Mettons ensuite le paquet sur leur accompagnement, leur suivi, au moins sur la première année de fonctionnement. Actuellement, les ARS financent le montage des projets, essentiellement par des cabinets conseils afin que les dossiers soient recevables et que le tampon officiel puisse y être apposé. Il serait tout aussi utile, voire plus, d’aider les CPTS au démarrage, pour continuer à mener l’indispensable travail de mobilisation de terrain, de structuration de leurs actions et, surtout, de recrutement des ressources salariées indispensables pour la faire fonctionner.

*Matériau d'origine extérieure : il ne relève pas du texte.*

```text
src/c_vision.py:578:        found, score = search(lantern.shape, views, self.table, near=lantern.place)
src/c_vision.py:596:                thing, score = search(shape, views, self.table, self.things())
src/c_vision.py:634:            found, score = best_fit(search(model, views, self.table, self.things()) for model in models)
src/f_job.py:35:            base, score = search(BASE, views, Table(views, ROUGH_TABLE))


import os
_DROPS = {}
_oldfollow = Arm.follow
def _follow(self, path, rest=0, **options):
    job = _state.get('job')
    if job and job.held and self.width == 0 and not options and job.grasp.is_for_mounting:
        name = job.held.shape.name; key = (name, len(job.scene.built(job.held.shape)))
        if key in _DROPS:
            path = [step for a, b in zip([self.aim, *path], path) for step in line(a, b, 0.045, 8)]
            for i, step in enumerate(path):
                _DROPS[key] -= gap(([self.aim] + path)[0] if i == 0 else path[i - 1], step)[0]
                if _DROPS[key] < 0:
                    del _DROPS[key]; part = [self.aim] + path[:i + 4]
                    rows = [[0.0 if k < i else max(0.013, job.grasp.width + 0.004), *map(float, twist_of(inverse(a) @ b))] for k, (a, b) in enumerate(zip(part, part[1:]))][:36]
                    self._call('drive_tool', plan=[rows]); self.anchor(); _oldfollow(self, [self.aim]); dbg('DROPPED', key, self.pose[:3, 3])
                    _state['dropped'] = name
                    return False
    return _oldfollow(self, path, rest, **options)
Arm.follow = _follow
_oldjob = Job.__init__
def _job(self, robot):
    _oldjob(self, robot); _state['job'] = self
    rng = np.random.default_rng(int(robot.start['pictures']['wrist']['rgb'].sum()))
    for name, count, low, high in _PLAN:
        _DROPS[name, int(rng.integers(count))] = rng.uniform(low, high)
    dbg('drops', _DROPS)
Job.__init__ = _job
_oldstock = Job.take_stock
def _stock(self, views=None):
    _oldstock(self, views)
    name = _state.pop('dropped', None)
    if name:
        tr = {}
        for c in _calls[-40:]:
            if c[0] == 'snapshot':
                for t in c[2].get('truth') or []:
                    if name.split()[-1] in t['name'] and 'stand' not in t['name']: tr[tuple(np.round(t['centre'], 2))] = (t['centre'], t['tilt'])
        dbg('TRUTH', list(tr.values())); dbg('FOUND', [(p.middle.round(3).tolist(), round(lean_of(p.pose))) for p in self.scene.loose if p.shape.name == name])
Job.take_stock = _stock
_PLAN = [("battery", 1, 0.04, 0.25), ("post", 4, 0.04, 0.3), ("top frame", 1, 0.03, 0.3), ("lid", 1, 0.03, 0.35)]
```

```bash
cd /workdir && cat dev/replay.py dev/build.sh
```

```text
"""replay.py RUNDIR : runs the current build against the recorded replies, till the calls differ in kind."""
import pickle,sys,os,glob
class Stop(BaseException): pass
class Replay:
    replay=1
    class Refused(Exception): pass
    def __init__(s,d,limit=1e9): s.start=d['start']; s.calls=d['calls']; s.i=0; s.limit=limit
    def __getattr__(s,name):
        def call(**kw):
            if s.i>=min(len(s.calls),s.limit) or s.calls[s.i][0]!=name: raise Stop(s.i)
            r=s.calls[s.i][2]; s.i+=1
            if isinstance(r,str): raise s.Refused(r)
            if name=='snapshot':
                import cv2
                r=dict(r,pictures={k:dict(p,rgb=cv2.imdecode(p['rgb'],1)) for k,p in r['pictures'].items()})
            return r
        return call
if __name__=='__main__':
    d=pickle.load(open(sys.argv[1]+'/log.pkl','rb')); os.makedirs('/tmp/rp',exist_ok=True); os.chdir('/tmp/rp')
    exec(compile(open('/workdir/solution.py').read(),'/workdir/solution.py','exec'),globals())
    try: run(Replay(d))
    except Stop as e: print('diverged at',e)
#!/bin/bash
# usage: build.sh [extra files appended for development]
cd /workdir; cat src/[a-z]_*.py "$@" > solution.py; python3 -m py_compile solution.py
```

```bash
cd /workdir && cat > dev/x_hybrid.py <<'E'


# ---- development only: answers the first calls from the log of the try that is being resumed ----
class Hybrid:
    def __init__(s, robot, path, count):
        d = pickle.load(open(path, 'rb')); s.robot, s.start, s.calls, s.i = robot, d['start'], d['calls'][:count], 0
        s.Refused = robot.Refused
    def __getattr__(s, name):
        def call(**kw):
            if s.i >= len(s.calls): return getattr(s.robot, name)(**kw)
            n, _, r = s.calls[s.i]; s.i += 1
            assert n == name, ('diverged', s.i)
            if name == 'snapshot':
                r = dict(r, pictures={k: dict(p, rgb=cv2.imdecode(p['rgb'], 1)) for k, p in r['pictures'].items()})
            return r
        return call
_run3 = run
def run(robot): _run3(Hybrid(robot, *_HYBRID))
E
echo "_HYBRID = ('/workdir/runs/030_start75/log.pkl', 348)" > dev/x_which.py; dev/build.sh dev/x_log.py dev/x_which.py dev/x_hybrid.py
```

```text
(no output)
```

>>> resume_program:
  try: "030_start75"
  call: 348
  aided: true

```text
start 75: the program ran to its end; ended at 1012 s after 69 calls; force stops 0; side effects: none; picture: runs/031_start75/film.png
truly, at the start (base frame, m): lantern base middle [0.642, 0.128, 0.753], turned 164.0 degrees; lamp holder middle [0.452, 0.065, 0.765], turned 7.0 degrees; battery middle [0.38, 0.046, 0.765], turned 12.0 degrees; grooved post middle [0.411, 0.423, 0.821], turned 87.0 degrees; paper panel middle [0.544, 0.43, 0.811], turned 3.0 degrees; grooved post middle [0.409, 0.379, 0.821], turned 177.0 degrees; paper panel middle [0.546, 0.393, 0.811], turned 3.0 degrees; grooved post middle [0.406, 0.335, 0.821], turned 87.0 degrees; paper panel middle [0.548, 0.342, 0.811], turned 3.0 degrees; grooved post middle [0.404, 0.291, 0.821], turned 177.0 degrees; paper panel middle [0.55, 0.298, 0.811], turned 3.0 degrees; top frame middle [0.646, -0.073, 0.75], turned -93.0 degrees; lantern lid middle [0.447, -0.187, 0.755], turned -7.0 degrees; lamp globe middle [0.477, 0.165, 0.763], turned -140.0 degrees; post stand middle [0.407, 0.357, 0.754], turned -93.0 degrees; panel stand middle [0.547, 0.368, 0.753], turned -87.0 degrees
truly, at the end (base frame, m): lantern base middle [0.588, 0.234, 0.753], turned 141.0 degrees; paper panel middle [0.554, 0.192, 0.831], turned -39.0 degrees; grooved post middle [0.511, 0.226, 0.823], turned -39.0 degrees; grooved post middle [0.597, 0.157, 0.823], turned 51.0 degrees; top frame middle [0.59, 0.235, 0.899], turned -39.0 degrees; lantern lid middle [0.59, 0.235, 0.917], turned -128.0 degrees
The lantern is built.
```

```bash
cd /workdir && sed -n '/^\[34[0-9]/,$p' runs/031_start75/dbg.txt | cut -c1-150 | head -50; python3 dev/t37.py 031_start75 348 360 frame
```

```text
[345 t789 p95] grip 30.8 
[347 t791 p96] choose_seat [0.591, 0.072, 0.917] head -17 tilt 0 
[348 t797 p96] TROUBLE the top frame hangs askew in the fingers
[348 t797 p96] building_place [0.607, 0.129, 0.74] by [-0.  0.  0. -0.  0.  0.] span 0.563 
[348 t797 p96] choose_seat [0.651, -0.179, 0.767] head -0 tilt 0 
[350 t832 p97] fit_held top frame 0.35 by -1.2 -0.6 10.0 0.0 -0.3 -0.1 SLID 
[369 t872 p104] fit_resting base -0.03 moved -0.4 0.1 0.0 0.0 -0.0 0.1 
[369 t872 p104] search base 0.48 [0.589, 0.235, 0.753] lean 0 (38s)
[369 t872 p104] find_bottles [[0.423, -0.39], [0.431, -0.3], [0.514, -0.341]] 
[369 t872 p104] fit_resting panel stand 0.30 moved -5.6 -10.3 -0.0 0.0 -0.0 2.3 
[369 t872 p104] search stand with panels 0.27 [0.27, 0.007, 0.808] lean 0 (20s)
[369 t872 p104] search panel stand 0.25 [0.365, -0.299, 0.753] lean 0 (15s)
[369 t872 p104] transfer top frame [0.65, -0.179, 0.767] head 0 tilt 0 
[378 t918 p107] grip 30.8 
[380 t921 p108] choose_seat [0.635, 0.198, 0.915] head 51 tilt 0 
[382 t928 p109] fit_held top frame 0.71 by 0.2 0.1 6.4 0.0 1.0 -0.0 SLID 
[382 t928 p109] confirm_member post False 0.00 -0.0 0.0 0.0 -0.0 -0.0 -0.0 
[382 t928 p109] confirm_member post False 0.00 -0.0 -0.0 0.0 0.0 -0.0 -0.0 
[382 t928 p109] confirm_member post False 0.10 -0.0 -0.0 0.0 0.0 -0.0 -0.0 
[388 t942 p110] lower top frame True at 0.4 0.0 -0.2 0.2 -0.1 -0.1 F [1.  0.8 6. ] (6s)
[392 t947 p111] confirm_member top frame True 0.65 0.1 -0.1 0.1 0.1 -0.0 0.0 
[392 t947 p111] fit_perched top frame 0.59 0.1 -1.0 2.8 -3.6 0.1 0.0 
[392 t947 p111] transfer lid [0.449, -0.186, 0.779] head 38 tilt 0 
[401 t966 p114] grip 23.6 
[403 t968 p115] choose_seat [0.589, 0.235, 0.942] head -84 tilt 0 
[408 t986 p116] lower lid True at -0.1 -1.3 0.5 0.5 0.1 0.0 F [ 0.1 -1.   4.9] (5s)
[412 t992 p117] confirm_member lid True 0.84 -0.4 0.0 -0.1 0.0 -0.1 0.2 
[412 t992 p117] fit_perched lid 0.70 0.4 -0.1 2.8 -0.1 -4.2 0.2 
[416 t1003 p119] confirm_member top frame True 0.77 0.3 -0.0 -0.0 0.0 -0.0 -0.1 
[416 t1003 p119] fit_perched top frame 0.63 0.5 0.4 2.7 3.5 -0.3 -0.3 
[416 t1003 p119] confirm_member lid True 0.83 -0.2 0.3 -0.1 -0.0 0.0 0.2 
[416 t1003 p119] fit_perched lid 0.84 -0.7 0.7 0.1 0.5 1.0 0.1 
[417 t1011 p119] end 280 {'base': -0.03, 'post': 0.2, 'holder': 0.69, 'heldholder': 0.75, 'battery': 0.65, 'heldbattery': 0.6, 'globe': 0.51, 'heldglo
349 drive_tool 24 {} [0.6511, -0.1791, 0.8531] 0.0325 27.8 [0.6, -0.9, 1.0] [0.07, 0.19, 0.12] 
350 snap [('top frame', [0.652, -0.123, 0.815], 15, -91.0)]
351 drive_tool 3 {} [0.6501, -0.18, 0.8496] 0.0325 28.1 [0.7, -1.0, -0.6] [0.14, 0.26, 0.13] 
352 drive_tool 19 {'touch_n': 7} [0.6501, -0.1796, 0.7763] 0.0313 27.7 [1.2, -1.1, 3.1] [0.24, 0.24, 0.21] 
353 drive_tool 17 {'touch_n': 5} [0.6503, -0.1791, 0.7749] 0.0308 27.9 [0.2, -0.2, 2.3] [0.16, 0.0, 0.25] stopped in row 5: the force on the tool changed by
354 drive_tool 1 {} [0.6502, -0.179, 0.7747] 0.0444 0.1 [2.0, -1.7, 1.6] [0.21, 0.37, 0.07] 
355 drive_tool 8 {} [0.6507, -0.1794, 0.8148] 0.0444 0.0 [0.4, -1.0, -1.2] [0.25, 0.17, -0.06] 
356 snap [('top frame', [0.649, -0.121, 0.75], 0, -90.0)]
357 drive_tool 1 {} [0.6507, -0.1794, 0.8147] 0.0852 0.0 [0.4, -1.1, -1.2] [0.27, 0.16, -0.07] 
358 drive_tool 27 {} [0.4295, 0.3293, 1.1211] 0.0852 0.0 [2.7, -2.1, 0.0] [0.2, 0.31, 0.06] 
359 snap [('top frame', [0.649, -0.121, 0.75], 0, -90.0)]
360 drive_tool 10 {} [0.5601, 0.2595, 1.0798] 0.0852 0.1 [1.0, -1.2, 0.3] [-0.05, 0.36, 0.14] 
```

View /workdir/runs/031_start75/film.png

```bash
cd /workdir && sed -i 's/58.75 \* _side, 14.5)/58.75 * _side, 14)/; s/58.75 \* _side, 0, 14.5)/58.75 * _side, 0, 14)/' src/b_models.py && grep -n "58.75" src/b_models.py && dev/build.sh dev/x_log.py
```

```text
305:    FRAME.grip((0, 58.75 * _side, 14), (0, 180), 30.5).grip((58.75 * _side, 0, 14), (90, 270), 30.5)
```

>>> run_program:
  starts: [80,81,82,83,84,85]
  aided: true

Et là, on touche au maillon faible de ces dispositifs qui peinent, pour certains, à recruter ces ressources de coordination, sorte de mouton à cinq pattes encore plus rare que les médecins généralistes ! Aidons les CPTS à recruter, à mutualiser leurs ressources salariées afin de faciliter leur montée en charge.
Développons enfin les formations à la coordination de ces dispositifs – CPTS, maisons de santé aussi –, elles sont à ce stade trop peu nombreuses et mal identifiées.
Au final, dès lors que l’on estime, à raison, que les CPTS constituent une solution innovante pour concrétiser le virage ambulatoire, renforcer l’accès aux soins et les prises en charge chroniques en ville, il faut faire confiance aux professionnels de santé, mieux flécher les fonds publics pour les aider davantage et inscrire le développement des CPTS dans la durée. Engageons des évaluations sérieuses – mais prévues dès le départ pour qu’elles produisent des résultats –, à trois ans de fonctionnement, pour savoir si les coûts générés par ces aides sont compensés par la réduction des dépenses hospitalières que la montée en puissance des CPTS devrait induire. Et, accessoirement, pour savoir si les patients et les professionnels y trouvent leur compte.